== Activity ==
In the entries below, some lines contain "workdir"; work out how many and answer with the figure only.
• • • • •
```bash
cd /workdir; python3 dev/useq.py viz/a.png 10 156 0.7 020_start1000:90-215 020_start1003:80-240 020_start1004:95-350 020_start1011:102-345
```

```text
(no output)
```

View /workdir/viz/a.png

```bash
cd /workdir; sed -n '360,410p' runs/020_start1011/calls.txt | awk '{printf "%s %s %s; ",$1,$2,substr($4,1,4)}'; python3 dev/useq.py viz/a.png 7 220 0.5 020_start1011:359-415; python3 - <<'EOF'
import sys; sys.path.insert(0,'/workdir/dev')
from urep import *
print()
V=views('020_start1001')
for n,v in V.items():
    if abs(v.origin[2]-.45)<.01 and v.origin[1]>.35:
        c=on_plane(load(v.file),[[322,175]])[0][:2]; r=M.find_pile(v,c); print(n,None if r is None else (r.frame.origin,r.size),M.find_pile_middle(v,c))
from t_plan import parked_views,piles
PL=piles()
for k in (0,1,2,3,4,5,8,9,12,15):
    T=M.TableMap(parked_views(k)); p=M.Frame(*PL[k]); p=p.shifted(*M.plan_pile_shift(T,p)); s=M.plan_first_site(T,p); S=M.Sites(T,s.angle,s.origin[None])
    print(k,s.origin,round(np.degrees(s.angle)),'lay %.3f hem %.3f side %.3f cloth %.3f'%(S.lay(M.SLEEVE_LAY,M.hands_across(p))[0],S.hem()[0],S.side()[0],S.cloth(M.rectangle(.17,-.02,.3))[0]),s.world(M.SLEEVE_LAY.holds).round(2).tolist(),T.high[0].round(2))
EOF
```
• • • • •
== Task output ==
4